Introduction
Multiple sclerosis (MS) is a chronic inflammatory demyelinating disease of the central nervous system (CNS) that afflicts approximately 2.5 million people worldwide(Baecher-Allan, Kaskow & Weiner, 2018; Goverman, 2009). MS lesions can emerge in the whole CNS and are most easily observed in the white matter as focal regions of inflammation and demyelination(Reich, Lucchinetti & Calabresi, 2018). The well-defined cause of MS still remains elusive now, although genetic susceptibility and environmental factors have been associated with the MS occurrence(Ascherio, 2013; Dendrou, Fugger & Friese, 2015a). MS is the leading cause of disability in young adults, resulting in serious socioeconomic consequences for the individual patient and for society (approximately $10 billion in United States)(Adelman, Rane & Villa, 2013; Holland, Schneider, Rapp & Kalb, 2011; Jennum, Wanscher, Frederiksen & Kjellberg, 2012). Therefore, development of innovative therapeutic is an urgent need to improve the clinical benefit and life quality for MS patients.
MS is widely considered to be an inflammatory T-cell-mediated autoimmune disease of CNS(Ridderstad Wollberg et al., 2014). In clinical MS and EAE model, immune system T leukocytes transmigrate from the bloodstream into the CNS to assault the myelin sheath surrounding nerve fibers(Zozulya & Wiendl, 2008). Autoreactive T cells indiscriminately recognize CNS antigens play a critical pathogenic role in the induction of CNS inflammation and demyelination, and thereby in the progression of neurological function deficit and physical disability(T Hart & Massacesi, 2009). In clinical, increased population of activated T cells against the myelin were observed in MS patients compared to healthy human. Autoreactive CD4+ T cells were considered as the key driver events in EAE models, indicating important immunopathologic features of MS(Dendrou, Fugger & Friese, 2015a). Currently, increasing animal experiment results and clinical trials data of MS demonstrate that CD8+ T-cells may also contribute to inflammation sustaining and tissue destruction in MS(Friese & Fugger, 2005; Lassmann & Bradl, 2017). Collectively, T lymphocytes have emerged as important players in the pathogenic mechanism of CNS autoimmune inflammation, representing a promising therapeutic target of MS.
Human Dihydroorotate dehydrogenase (DHODH) is a rate-limiting enzyme in the de novo pyrimidine biosynthesis pathway. DHODH binds to flavin mononucleotide (FMN) cofactor in conjunction with ubiquinone to catalyze the oxidation of dihydroorotate to orotate(Löffler, Jöckel & Schuster, 1997; Munier-Lehmann, Vidalain, Tangy & Janin, 2013; Sykes et al., 2016). Human DHODH is located in the intracellular mitochondrial inner membrane and thereby can be categorized into class 2 DHODH family. As an essential protein that catalyzes the conversion of DHO to orotate, DHODH is a critical player in the pyrimidine de novo biosynthesis of DNA and RNA. In high proliferative cells, such as activated T lymphocytes, increasedde novo pyrimidine biosynthesis can confer their superior growth capacity(Quemeneur, Gerland, Flacher, Ffrench, Revillard & Genestier, 2003). Blockade of de novo pyrimidine biosynthesis by pharmacological targeting of DHODH has been considered as a promising therapeutic strategy for autoimmune diseases through inhibition of T lymphocytes activation. Teriflunomide (A77 1726) have been approved for the treatment of MS through blocking pyrimidine de novobiosynthesis at the level of DHODH(Dimitrova, Skapenko, Herrmann, Schleyerbach, Kalden & Schulze-Koops, 2002; Ruckemann et al., 1998). While, its observed hepatotoxicity in clinical and potential teratogenicity in preclinical model limit its benefit.

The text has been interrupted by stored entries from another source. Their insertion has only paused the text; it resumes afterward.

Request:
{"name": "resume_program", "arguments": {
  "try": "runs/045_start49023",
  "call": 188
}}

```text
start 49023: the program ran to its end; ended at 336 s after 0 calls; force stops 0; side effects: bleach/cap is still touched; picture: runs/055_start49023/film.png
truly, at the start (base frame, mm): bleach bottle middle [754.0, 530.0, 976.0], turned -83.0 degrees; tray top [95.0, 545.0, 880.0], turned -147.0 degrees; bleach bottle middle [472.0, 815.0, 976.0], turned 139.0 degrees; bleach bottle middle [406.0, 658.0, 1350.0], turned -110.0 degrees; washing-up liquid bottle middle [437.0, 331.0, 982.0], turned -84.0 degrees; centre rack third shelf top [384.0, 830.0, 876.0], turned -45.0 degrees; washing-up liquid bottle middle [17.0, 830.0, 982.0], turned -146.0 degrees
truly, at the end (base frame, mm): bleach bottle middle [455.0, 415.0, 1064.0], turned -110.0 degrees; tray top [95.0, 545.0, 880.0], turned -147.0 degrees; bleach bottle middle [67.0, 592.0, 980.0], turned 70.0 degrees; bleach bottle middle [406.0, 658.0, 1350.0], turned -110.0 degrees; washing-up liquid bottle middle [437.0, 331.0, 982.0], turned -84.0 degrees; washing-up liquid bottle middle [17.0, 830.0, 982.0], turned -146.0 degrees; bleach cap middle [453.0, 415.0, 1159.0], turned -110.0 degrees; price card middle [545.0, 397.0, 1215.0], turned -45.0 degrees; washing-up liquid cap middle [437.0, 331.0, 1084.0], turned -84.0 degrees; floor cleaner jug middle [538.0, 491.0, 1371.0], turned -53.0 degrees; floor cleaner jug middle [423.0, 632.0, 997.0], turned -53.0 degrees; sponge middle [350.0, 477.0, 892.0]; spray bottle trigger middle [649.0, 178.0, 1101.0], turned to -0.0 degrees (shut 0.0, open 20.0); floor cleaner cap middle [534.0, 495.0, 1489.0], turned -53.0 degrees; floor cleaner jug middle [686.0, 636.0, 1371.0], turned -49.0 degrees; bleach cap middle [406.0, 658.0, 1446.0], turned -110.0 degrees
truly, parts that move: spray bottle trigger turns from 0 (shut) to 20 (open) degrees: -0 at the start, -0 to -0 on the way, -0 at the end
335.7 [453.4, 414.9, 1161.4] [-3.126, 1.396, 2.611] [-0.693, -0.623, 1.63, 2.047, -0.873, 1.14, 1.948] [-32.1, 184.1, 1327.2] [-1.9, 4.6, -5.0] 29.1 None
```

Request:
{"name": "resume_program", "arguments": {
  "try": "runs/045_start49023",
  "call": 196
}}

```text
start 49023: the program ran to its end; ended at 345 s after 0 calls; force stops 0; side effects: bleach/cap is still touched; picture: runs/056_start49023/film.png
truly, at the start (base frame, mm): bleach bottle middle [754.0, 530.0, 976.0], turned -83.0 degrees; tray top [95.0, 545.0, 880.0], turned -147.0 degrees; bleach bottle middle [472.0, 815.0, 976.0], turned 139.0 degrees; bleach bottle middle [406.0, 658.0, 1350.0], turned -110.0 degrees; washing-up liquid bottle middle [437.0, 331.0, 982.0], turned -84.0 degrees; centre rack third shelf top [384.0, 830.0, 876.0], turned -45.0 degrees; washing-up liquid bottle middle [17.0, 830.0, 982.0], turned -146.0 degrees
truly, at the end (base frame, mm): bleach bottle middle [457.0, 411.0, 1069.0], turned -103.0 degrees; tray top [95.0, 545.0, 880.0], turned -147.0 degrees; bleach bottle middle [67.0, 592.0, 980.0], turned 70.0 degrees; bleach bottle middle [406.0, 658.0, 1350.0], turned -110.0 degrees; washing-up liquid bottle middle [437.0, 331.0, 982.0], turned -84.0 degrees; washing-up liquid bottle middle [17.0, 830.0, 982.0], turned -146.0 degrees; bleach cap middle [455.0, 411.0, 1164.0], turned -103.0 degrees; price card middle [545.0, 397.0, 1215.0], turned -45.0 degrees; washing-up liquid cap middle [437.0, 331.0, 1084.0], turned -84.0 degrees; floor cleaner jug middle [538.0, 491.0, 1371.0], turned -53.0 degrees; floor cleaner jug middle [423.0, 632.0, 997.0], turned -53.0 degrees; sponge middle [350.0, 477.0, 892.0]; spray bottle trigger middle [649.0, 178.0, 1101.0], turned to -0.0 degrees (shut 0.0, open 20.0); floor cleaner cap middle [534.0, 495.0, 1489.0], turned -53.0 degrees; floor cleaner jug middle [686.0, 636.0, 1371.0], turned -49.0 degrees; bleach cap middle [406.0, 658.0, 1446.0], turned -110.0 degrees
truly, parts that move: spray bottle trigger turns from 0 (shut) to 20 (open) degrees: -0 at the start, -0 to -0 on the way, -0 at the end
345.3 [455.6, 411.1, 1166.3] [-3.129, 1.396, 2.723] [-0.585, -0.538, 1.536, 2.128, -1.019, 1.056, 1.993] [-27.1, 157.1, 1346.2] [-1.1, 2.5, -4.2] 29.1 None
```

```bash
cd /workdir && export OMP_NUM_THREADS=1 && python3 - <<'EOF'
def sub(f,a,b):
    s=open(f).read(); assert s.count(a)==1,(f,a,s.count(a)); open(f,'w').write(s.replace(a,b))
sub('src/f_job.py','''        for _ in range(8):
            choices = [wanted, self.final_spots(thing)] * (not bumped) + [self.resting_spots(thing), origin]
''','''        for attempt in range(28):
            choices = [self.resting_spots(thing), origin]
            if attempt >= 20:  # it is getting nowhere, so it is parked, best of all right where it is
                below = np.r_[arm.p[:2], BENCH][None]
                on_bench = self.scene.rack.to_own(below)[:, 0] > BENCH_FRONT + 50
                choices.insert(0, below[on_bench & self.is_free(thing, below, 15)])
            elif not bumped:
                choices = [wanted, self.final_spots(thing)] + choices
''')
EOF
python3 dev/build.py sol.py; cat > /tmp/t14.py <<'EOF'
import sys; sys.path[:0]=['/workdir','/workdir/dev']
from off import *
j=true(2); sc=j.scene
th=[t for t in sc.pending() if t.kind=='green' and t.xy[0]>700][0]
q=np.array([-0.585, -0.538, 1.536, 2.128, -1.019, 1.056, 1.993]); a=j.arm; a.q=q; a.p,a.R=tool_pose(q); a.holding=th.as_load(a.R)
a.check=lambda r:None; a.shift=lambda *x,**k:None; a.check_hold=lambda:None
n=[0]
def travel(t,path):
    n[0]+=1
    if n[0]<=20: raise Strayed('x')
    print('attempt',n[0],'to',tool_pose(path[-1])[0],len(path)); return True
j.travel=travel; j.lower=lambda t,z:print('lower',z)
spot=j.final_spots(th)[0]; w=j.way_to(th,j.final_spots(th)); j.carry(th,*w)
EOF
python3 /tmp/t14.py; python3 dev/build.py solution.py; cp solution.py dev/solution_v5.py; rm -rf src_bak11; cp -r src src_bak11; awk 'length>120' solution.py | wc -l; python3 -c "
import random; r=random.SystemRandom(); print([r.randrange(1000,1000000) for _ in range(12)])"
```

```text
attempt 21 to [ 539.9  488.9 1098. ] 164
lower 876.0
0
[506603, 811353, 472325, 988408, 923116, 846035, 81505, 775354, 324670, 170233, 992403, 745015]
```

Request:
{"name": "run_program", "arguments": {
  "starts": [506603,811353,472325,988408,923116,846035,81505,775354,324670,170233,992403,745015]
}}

In the present study, we identified piperine, a main bioactive constituent of traditional medicine black pepper, as a natural inhibitor of human DHODH using a panel of biochemical and biophysical methods, including enzymatic assay, isothermal titration calorimetry and X-ray crystal diffraction. We further demonstrated that DHODH inhibition by piperine ameliorated MOG-induced EAE mouse model accompanied with reduced inflammation as well as lessened myelin and BBB destruction. Taken together, our data revealed that piperine targets T cells in EAE by inhibition of DHODH and provided a potential treatment strategy for MS patients.